There's good reason to be slightly skeptical of films that centralize cancer. Too often cancer is used as a plot-point or a short-cut to emotional engagement. In television series, cancer is used to boost ratings. Cancer patients are portrayed as inspirational, enlightened: they are here to teach us how to live. The worst and most bafflingly common "cancer trope" is the one where a young woman dies of cancer, and her boyfriend becomes a better man in the process. These types of films don't want to deal with the reality of cancer. In a way, the movies are designed to deny reality. One of the most refreshing things about Gabriela Cowperthwaite's "Our Friend," based on Matthew Teague's devastating 2015 essay about his wife's death and the friend who helped the couple through it, is the film's strict interest only in reality. "Our Friend" doesn't make cancer "mean" anything beyond what it already is, and it doesn't turn cancer into a symbol of something else. In his essay, Teague wrote, "We don't tell each other the truth about dying, as a people. Not real dying. Real dying, regular and mundane dying, is so hard and so ugly that it becomes the worst thing of all: It's grotesque. It's undignified. No one ever told me the truth about it, not once."
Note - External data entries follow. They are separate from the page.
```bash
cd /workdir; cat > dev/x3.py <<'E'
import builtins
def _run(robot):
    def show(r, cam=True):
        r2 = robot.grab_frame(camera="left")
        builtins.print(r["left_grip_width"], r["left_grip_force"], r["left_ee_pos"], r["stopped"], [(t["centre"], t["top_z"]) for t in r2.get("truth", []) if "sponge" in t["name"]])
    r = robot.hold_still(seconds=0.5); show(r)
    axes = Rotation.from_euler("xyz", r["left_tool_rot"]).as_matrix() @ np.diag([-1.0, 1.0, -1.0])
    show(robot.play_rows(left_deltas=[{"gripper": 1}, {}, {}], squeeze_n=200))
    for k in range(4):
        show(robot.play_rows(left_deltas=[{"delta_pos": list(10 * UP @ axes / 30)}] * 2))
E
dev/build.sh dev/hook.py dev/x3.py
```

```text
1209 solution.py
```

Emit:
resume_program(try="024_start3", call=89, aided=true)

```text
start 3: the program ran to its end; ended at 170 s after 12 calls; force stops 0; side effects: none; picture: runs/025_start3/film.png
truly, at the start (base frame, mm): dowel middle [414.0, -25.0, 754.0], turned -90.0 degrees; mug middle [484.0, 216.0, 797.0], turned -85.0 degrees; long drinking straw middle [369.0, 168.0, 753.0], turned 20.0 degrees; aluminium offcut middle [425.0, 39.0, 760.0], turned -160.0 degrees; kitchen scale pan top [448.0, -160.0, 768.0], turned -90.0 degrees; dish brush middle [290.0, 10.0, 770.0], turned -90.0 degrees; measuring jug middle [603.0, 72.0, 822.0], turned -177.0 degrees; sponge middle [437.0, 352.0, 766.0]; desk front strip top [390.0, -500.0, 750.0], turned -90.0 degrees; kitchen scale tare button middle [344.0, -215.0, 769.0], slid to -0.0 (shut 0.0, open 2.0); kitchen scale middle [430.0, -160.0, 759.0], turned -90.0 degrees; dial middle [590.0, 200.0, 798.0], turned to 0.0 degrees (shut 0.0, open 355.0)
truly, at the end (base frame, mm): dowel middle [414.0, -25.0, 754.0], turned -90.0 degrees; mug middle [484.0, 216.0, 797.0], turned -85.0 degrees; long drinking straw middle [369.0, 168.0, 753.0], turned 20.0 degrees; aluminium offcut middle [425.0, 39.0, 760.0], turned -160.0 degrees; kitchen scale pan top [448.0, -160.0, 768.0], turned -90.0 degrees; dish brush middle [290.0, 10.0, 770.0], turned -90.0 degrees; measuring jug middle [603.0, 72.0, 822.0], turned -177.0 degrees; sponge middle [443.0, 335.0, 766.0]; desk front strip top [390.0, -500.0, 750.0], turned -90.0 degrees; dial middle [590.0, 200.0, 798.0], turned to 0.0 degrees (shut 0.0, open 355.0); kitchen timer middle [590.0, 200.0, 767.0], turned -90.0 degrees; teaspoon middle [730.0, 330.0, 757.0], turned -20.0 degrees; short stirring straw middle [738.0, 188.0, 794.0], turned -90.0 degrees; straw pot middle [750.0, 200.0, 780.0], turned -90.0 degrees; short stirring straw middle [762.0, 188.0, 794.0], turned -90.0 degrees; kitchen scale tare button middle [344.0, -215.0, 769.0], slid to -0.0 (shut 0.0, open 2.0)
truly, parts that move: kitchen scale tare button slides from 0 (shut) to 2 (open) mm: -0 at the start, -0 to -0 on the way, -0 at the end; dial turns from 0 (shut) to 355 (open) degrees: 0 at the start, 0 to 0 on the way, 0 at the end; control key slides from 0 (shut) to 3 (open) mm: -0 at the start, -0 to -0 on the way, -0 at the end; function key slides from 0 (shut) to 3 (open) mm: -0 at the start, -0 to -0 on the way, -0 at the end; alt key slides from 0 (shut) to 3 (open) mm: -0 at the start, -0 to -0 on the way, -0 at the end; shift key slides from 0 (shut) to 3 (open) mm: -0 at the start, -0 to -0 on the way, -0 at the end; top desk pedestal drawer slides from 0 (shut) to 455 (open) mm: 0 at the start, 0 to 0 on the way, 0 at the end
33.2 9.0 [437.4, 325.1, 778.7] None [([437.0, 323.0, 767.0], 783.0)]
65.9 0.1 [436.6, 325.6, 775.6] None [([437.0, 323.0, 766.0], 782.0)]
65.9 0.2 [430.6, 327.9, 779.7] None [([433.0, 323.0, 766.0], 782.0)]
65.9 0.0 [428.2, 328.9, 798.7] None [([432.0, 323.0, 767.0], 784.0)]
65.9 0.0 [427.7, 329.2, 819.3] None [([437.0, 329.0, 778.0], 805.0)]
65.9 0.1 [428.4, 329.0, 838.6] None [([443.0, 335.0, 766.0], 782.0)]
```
"Our Friend" tells the truth about it.

Matt (Casey Affleck) and Nicole (Dakota Johnson) are a relatively happy couple living in Fairhope, Alabama. She's an actress with a local theatre, he's a journalist. They have two small daughters. Life has its bumps in the road, but in general all is well until Nicole is diagnosed with ovarian cancer, the "silent killer." Things go from bad to worse to terrifying. Their mutual friend Dane (Jason Segel) decides to move in with them during the final year of her illness, to help out around the house, help with the girls, play support staff for a grieving overwhelmed family. 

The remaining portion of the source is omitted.